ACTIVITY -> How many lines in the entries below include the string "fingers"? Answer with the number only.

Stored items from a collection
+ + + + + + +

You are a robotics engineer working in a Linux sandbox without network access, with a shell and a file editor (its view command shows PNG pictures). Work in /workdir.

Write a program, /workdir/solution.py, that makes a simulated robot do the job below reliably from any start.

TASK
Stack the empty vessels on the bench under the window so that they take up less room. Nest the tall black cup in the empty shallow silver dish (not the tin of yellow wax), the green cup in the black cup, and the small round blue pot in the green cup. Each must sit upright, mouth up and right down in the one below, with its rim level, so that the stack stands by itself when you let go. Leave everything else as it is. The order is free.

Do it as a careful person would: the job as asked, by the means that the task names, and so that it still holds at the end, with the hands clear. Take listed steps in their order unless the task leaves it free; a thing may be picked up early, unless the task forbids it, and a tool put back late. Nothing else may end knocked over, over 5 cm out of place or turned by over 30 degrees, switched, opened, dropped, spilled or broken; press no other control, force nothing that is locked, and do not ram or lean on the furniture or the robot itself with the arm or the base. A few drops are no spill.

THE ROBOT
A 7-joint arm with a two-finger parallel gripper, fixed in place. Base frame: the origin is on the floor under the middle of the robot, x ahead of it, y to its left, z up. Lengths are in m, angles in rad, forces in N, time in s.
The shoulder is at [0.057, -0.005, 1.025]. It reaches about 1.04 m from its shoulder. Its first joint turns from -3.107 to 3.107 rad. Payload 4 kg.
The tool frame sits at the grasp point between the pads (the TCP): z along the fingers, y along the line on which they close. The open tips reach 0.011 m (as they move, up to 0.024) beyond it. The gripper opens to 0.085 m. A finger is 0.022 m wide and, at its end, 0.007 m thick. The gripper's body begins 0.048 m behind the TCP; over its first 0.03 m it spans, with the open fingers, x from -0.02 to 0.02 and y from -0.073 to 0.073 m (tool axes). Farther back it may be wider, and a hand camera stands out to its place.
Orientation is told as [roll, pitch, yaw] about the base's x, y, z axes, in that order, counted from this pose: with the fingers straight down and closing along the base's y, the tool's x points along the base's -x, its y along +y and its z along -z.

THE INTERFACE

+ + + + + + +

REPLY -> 2